Allen v. Western Alliance Insurance Co.

349 S.W.2d 590, 162 Tex. 572, 4 Tex. Sup. Ct. J. 605, 1961 Tex. LEXIS 595
CourtTexas Supreme Court
DecidedJuly 19, 1961
DocketA-8368
StatusPublished
Cited by58 cases

This text of 349 S.W.2d 590 (Allen v. Western Alliance Insurance Co.) is published on Counsel Stack Legal Research, covering Texas Supreme Court primary law. Counsel Stack provides free access to over 12 million legal documents including statutes, case law, regulations, and constitutions.

Bluebook
Allen v. Western Alliance Insurance Co., 349 S.W.2d 590, 162 Tex. 572, 4 Tex. Sup. Ct. J. 605, 1961 Tex. LEXIS 595 (Tex. 1961).

Opinion

MR. JUSTICE GREENHILL

delivered the opinion of the Court.

This is a suit by the Reverend E. 0. Allen for reimbursement of medical expenses alleged to be due under a policy of insurance. The question is whether Allen gave notice to the insurance company “as soon as practicable” after the accident as required by the policy. The trial court entered a summary judgment denying Allen a recovery. That judgment was affirmed by the Eastland Court of Civil Appeals. 343 S.W. 2d 765. It held that under the circumstances, failure to give notice for 107 days did not, as a matter of law, constitute the giving of notice “as soon as practicable.” The opinion of the Eastland Court is based on this Court’s opinion in Klein v. Century Lloyds, 154 Tex. 160, 275 S.W. 2d 95 (1955). The Klein case involved an asserted liability under automobile coverage of public liability. We granted a writ of error upon the assertion by Allen that there is, or should be, a different basis for the requirement of notice under public liability coverage and the requirement of notice for reimbursement for medical expenses. Under the provisions of the policy and the circumstances in question, however, we are of the opinion that the trial court correctly granted the respondent’s motion for summary judgment. The judgments of the courts below will, therefore, be affirmed.

The facts were developed by depositions introduced on the hearing. The deposition of petitioner Allen revealed the following:

*574 Allen purchased a policy of public liability, property damage, and medical reimbursement from Western Alliance Insurance Company through its agent in San Antonio, W. A. Rogers. The limits of the public liability were $5,000 and $10,000, the property damage $5,000. The medical reimbursement limits were $1,000 for each person injured. A separate premium was shown for each coverage, all in the same policy.

The policy had one paragraph under “Conditions” calling for the giving of notice. It applied to all coverages: public liability, property damage, and medical reimbursement.

It reads:

“Notice. In the event of an accident, occurrence or loss, written notice containing particulars sufficient to identify the insured and also reasonably obtainable information with respect to the time, place and circumstances thereof, and the names and addresses of the insured and of available witnesses, shall be given by or for the insured to the company or any of its authorized agents as soon as practicable” (Emphasis ours.)
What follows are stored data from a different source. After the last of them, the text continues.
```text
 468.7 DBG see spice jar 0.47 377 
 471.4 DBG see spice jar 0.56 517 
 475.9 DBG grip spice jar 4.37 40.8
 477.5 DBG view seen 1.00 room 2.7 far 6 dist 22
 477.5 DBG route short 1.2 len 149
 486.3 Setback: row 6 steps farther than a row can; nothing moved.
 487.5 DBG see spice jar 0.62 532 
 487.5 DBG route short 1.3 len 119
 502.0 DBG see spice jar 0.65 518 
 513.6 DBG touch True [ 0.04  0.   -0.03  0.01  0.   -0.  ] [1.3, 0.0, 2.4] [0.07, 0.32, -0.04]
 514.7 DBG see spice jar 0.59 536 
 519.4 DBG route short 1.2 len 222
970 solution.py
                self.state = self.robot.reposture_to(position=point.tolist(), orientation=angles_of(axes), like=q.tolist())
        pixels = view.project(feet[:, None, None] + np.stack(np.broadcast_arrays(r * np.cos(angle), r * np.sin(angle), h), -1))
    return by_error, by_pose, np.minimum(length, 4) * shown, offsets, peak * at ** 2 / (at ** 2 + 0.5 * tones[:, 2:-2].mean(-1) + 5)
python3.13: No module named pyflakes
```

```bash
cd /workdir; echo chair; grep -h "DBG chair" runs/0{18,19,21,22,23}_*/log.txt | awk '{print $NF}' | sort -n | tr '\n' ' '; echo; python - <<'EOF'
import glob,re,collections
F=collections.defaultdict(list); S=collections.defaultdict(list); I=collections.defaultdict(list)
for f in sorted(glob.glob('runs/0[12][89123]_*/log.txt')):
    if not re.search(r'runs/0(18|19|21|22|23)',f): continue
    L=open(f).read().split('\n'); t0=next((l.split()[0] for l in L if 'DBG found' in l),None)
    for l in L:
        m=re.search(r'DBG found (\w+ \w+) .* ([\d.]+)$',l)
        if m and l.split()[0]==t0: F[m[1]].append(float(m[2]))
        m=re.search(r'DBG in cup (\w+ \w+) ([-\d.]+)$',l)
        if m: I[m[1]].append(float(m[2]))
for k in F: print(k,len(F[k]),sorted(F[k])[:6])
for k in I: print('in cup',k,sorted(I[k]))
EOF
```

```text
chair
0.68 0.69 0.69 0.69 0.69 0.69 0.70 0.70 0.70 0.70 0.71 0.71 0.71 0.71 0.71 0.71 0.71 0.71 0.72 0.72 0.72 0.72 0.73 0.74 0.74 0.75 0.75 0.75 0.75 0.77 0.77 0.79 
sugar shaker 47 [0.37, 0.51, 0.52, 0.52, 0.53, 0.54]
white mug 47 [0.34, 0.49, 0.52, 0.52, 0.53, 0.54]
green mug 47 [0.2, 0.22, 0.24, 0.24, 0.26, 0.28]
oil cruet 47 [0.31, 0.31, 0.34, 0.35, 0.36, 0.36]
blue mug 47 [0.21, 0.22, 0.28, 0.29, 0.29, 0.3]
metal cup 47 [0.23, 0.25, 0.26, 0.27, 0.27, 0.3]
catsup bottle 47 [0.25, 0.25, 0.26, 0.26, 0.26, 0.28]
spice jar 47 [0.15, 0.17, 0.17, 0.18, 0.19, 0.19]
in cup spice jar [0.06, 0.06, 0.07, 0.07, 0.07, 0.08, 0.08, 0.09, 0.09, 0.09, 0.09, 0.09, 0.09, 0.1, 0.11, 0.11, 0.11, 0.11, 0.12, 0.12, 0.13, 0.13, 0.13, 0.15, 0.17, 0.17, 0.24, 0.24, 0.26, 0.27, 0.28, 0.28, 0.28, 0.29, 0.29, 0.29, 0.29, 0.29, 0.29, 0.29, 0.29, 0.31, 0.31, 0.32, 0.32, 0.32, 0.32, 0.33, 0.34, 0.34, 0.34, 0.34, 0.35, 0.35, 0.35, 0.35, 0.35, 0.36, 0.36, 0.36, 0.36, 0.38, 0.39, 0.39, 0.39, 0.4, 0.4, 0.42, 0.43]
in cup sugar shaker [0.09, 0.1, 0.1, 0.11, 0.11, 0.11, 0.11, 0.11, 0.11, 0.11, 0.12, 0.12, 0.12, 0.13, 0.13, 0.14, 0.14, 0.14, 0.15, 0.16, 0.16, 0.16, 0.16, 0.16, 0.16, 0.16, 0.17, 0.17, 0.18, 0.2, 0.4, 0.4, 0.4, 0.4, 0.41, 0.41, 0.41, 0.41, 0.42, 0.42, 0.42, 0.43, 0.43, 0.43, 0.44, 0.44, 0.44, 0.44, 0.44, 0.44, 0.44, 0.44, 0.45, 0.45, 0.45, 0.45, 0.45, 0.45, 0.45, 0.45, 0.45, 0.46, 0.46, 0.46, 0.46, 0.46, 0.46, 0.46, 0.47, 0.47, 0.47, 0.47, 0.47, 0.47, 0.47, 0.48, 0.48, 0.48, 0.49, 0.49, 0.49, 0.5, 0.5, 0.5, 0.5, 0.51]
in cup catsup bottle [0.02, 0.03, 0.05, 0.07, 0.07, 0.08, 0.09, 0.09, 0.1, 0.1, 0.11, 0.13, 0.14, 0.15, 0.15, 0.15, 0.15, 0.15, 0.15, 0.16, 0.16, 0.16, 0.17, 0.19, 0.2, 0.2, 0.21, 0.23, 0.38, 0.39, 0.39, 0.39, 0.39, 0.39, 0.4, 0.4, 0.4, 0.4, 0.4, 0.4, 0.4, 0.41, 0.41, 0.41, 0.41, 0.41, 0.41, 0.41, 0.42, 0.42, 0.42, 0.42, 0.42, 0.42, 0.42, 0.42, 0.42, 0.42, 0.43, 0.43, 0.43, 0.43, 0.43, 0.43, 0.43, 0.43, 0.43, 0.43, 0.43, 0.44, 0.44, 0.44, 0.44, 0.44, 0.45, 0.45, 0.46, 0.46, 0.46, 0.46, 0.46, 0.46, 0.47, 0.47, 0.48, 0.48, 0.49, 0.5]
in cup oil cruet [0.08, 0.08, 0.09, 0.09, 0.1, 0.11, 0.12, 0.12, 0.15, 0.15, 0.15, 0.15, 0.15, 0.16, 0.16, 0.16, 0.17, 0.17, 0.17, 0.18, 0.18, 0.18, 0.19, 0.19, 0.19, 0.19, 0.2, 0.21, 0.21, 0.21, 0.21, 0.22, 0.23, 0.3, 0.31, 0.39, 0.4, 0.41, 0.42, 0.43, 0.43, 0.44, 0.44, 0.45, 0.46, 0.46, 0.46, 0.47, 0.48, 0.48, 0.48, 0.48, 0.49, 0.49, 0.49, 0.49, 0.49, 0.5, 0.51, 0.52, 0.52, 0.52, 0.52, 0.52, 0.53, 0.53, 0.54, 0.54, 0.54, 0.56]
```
The policy also provided that “no action shall lie against the company unless, as a condition precedent hereto, the insured [Allen] shall have complied with all the terms of this policy * * * »

Allen also had purchased an automobile policy of fire, theft and collision from a different company (National Lloyds) through the Pat J. Morris Insurance Agency of San Antonio.

About 15 minutes before the policy with Western Alliance expired, i.e., at 11:45 p.m. on December 1, 1958, Allen and his wife were in a two-car collision. He and his wife were severely injured and hospitalized. Within three days, however, members of Allen’s family employed counsel to represent Allen and his wife in claims arising out of the collision. Allen ratified the employment. Three days after the collision, i.e., on December 4, 1958, the company carrying the collision insurance (the Pat Morris Agency) was notified of the collision.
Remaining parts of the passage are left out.